我々は,PCBボードアセンブリ,ケーブルルーティング,オブジェクトの移動に関するポリシを,非常に効率的な学習を実現することができることを発見した。
これらの政策は完全な成功率またはほぼ完全な成功率、摂動下でさえ極端な堅牢性を実現し、突発的な堅牢性回復と修正行動を示す。
論文 参考訳(メタデータ) (2024-01-29T10:01:10Z) - The Potential Impact of AI Innovations on U.S. Occupations [3.0829845709781725]
私たちはDeep Learning Natural Language Processingを使って、大規模な作業に影響を及ぼす可能性のあるAI特許を特定します。
我々の方法論は、17,879のタスク記述の包括的なデータセットに依存し、AIの潜在的な影響を定量化する。
我々の結果は、いくつかの職業が潜在的に影響を受け、その影響は特定のスキルに複雑に結びついていることを示している。
論文 参考訳(メタデータ) (2023-12-07T21:44:07Z) - Generation Probabilities Are Not Enough: Uncertainty Highlighting in AI Code Completions [54.55334589363247]
本研究では,不確実性に関する情報を伝達することで,プログラマがより迅速かつ正確にコードを生成することができるかどうかを検討する。
トークンのハイライトは、編集される可能性が最も高いので、タスクの完了が早くなり、よりターゲットを絞った編集が可能になることがわかりました。
論文 参考訳(メタデータ) (2023-02-14T18:43:34Z) - Artificial Intelligence in Software Testing : Impact, Problems,
Challenges and Prospect [0.0]
この研究は、テストにAIを適用しながら、ソフトウェアテスタが直面する最も大きな課題を認識し、説明することを目的としている。
この記事では、ソフトウェアテストの分野におけるAIの今後の重要な貢献についても提案する。
論文 参考訳(メタデータ) (2022-01-14T10:21:51Z) - AI Explainability 360: Impact and Design [120.95633114160688]
2019年、私たちはAI Explainability 360(Arya et al. 2020)を開発しました。

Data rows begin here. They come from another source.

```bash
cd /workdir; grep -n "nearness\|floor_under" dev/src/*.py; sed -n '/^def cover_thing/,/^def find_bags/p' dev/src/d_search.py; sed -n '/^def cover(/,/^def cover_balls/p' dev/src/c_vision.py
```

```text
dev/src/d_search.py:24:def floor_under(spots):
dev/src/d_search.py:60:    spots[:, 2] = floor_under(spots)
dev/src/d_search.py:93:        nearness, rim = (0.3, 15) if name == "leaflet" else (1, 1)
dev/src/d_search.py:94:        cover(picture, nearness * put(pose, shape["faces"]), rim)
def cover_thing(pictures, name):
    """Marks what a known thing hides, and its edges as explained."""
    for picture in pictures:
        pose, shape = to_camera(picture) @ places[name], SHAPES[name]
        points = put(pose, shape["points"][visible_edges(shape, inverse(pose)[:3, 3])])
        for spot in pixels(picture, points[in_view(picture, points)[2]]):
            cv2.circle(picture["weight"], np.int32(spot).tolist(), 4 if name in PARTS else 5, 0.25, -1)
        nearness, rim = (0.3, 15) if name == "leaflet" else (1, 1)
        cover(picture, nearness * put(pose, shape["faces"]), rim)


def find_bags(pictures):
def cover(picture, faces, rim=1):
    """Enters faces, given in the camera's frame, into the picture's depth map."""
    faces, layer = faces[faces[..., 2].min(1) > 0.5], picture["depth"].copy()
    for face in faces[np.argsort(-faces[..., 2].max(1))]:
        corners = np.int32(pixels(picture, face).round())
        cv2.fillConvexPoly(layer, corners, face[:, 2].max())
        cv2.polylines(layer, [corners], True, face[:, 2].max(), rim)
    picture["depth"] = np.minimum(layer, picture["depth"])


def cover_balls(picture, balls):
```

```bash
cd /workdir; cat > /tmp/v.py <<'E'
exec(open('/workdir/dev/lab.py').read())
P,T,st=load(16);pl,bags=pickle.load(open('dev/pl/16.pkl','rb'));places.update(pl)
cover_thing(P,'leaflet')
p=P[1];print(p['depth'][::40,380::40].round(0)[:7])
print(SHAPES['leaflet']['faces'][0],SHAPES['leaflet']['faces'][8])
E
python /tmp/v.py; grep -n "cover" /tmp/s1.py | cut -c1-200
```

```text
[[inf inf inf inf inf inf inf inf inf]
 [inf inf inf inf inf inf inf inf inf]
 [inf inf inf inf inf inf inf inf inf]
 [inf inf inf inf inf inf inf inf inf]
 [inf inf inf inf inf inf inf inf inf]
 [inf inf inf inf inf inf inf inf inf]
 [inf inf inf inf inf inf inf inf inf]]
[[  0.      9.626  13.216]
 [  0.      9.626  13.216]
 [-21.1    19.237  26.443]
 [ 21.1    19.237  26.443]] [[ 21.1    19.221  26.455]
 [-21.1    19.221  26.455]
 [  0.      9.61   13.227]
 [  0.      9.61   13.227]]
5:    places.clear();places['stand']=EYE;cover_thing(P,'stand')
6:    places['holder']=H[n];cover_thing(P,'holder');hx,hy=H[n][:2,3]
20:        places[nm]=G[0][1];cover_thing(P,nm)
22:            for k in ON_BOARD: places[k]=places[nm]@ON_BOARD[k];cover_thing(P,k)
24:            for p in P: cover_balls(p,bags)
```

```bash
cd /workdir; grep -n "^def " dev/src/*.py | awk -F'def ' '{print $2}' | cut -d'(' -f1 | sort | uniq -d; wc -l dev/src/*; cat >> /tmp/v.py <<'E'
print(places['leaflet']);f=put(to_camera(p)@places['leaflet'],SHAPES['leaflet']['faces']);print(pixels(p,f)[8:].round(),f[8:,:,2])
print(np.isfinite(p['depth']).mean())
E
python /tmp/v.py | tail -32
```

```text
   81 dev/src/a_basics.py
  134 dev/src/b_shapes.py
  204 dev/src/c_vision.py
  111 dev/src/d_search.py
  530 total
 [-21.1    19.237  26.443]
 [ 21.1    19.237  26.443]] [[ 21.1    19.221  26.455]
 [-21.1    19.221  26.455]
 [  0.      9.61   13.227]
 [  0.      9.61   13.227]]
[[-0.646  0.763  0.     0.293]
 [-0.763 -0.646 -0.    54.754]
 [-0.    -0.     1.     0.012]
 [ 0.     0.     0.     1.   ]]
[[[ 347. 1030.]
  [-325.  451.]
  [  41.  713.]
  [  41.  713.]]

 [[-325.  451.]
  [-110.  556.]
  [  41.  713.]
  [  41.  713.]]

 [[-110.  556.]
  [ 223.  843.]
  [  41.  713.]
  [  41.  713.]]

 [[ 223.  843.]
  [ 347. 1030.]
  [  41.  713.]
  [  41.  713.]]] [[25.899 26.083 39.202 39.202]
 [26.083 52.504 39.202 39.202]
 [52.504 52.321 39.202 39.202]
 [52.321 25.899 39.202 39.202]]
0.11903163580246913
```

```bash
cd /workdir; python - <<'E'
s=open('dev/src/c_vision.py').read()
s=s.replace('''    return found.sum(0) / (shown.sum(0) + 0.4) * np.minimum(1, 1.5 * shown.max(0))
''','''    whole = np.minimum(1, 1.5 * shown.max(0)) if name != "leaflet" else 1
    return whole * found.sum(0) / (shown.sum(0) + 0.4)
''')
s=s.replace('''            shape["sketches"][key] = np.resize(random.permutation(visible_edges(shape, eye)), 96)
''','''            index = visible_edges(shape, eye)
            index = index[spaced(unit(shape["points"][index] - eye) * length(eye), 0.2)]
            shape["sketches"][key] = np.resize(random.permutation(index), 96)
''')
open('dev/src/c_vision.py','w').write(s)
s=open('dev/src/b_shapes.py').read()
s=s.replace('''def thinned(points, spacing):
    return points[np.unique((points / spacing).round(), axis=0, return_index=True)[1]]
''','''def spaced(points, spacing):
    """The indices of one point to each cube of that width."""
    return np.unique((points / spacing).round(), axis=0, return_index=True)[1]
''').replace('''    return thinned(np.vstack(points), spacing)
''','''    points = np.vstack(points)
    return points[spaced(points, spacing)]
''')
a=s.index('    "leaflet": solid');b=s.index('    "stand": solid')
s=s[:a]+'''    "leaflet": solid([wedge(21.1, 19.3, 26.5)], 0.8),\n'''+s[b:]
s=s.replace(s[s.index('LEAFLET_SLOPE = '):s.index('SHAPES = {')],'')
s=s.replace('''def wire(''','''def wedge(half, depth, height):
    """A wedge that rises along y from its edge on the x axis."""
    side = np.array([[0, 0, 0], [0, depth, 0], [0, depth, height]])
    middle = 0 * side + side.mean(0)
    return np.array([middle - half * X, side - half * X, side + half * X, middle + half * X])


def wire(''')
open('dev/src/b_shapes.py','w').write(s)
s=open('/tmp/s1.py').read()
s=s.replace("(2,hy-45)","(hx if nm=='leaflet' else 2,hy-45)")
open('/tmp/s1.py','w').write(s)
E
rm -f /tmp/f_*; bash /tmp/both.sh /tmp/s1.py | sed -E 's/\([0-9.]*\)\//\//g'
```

本稿では,いくつかのケーススタディ,統計,コミュニティフィードバックを用いて,ツールキットが与える影響について検討する。
また,ツールキットのフレキシブルな設計,使用例,利用者が利用可能な教育資料や資料についても述べる。
論文 参考訳(メタデータ) (2021-09-24T19:17:09Z)
関連論文リストは本サイト内にある論文のタイトル・アブストラクトから自動的に作成しています。
指定された論文の情報です。
本サイトの運営者は本サイト(すべての情報・翻訳含む)の品質を保証せず、本サイト(すべての情報・翻訳含む)を使用して発生したあらゆる結果について一切の責任を負いません。